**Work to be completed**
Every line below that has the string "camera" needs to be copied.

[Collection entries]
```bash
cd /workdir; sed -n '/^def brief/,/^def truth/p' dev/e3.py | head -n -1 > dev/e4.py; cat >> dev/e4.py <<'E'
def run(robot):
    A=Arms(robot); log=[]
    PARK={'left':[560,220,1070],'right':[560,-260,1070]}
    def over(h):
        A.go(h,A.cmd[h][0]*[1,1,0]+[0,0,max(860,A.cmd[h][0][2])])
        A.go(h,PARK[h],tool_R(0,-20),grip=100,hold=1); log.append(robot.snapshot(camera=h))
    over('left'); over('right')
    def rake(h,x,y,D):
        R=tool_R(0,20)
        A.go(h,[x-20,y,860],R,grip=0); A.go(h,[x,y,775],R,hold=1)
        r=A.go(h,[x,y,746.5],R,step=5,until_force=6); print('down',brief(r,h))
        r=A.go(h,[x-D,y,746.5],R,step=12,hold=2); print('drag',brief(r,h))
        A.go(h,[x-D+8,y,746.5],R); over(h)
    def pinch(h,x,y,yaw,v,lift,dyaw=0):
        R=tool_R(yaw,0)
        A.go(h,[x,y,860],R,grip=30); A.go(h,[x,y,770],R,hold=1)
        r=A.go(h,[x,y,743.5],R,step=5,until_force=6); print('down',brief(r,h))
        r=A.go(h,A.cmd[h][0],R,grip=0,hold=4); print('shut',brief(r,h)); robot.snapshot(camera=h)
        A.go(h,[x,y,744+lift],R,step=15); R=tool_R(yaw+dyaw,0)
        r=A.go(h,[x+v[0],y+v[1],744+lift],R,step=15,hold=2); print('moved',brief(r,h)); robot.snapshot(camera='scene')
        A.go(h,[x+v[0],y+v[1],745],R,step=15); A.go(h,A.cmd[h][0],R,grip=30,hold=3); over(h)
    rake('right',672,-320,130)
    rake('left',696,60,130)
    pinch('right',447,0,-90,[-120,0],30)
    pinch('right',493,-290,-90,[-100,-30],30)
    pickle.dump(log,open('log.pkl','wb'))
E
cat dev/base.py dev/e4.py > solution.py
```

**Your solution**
        A.go(h,PARK[h],tool_R(0,-20),grip=100,hold=1); log.append(robot.snapshot(camera=h))
        r=A.go(h,A.cmd[h][0],R,grip=0,hold=4); print('shut',brief(r,h)); robot.snapshot(camera=h)
        r=A.go(h,[x+v[0],y+v[1],744+lift],R,step=15,hold=2); print('moved',brief(r,h)); robot.snapshot(camera='scene')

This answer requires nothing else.